= 2023 Chicago elections =

The 2023 Chicago elections took place in two rounds on February 28, 2023, and April 4, 2023. Elections were held for Mayor of Chicago, City Clerk of Chicago, City Treasurer of Chicago, all 50 members of the Chicago City Council, and 66 members of the newly created police District Councils. The elections were administered by the Chicago Board of Elections.

== Mayor ==

Incumbent Mayor Lori Lightfoot ran for re-election, and faced eight challengers: Kam Buckner (member of Illinois House of Representatives), Willie Wilson (businessman and perennial candidate), Roderick Sawyer (member of the Chicago City Council), Sophia King (member of the Chicago City Council), Ja'Mal Green (community activist), Paul Vallas (former CEO of Chicago Public Schools), Brandon Johnson (member of the Cook County Board of Commissioners), and Jesus "Chuy" García (U.S. Representative from Illinois's 4th congressional district).
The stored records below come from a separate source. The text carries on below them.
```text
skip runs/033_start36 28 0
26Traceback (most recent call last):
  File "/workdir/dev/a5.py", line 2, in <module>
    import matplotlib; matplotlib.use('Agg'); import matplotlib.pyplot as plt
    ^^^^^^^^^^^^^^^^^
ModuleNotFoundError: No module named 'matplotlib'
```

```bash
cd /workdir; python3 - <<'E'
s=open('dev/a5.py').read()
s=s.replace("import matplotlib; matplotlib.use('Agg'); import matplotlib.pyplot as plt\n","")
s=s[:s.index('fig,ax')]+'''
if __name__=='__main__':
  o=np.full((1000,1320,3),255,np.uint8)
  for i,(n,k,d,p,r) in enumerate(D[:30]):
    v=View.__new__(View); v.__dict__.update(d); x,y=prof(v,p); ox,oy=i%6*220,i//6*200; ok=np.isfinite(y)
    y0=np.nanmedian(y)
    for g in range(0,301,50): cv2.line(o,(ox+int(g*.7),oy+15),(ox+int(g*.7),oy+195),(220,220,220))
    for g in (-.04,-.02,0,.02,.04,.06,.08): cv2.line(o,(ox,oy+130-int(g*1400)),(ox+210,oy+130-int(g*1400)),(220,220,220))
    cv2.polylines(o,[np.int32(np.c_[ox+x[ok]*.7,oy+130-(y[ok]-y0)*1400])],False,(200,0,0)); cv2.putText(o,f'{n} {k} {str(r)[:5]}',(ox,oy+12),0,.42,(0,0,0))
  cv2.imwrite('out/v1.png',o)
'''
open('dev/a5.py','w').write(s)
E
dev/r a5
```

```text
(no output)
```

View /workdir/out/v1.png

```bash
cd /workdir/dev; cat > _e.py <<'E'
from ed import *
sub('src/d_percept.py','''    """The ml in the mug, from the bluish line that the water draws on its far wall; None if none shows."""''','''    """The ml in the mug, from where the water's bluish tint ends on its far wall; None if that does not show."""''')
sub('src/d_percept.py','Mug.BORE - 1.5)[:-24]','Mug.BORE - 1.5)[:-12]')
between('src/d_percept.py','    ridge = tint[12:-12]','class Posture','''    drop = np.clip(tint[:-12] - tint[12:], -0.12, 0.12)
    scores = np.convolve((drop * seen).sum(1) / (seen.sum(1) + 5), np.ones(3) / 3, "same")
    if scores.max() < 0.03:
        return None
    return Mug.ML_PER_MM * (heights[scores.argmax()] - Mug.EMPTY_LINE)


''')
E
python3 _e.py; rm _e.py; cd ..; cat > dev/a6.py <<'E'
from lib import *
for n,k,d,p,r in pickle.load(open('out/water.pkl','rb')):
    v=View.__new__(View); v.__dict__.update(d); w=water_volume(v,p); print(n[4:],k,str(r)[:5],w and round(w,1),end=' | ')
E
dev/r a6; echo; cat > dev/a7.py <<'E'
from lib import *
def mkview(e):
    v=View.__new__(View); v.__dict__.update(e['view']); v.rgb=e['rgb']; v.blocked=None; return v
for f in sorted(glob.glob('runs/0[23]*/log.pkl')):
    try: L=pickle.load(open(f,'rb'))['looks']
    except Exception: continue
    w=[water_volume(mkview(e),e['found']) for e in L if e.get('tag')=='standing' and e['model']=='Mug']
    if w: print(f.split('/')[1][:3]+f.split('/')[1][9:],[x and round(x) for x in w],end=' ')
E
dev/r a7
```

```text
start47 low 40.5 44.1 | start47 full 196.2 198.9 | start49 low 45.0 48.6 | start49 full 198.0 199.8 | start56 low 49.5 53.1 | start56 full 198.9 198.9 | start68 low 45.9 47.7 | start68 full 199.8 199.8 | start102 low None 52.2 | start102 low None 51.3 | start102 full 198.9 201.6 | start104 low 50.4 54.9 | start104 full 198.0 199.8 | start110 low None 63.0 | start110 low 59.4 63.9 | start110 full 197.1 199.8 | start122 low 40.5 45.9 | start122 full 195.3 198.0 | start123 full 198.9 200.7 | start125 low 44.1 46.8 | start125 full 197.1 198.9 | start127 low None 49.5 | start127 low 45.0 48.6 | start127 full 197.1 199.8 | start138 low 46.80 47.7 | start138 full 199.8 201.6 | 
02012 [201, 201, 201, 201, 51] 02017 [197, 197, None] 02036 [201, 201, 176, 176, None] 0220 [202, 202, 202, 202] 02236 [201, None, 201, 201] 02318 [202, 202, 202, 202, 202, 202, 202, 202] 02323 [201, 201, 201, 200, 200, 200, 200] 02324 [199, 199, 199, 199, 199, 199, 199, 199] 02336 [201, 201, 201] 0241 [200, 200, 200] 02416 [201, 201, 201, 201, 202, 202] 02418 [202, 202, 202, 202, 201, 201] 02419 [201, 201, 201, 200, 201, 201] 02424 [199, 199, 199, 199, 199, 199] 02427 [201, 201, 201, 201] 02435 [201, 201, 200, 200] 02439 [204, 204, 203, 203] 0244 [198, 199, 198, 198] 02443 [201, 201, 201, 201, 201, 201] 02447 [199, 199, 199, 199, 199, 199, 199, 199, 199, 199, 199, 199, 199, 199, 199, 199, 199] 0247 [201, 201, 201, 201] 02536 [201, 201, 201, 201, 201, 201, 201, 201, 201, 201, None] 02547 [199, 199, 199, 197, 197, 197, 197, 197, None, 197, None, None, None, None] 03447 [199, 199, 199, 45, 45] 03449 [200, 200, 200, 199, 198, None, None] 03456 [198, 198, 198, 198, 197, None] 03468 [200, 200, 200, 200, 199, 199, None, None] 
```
Candidates who expressed interest but ultimately declined to run include Arne Duncan (former U.S. Secretary of Education), Mike Quigley (U.S. Representative from Illinois's 5th congressional district), and John Catanzara (president of Lodge 7 of the Fraternal Order of Police). News reports suggested the following prospective candidates, who all eventually declined to run: La Shawn Ford (member of Illinois House of Representatives), Stacy Davis Gates, and Melissa Conyears-Ervin.

In the first round, Vallas and Johnson won 32.9% and 21.6% of the vote respectively and advanced to the run-off election. In the run-off election on April 4, 2023, Johnson received 52.16% and Vallas received 47.84% of the vote.

== City Clerk ==

Incumbent City Clerk Anna Valencia ran uncontested for a second full term and a third overall term. She was first appointed to office in 2017, and elected outright in 2019.

===Results===

2023 Chicago City Clerk election
| Candidate |  | Votes | % |
|---|---|---|---|
| Anna M. Valencia (incumbent) |  | 457,007 | 100% |
| Total votes |  | 457,007 | 100% |

== City Treasurer ==

Incumbent City Treasurer Melissa Conyears-Ervin ran uncontested for a second full-term. She was first elected in 2019.

2023 Chicago City Treasurer election results
| Candidate |  | Votes | % |
|---|---|---|---|
| Melissa Conyears-Ervin (incumbent) |  | 442,553 | 100% |
| Total votes |  | 442,553 | 100% |

== City Council ==

All 50 seats in the City Council were up for election. This was the first City Council election following redistricting based on the results of the 2020 United States census.

== Police District Councils ==
Elections were held for 22 newly created police district councils, one for each of the city's police districts. The district councils were created by a police reform ordinance passed in July 2021. The councils will have police oversight responsibilities within their district, and council members will nominate 14 candidates for the city-wide Commission for Public Safety and Accountability, from which seven will be selected and confirmed by the mayor and City Council.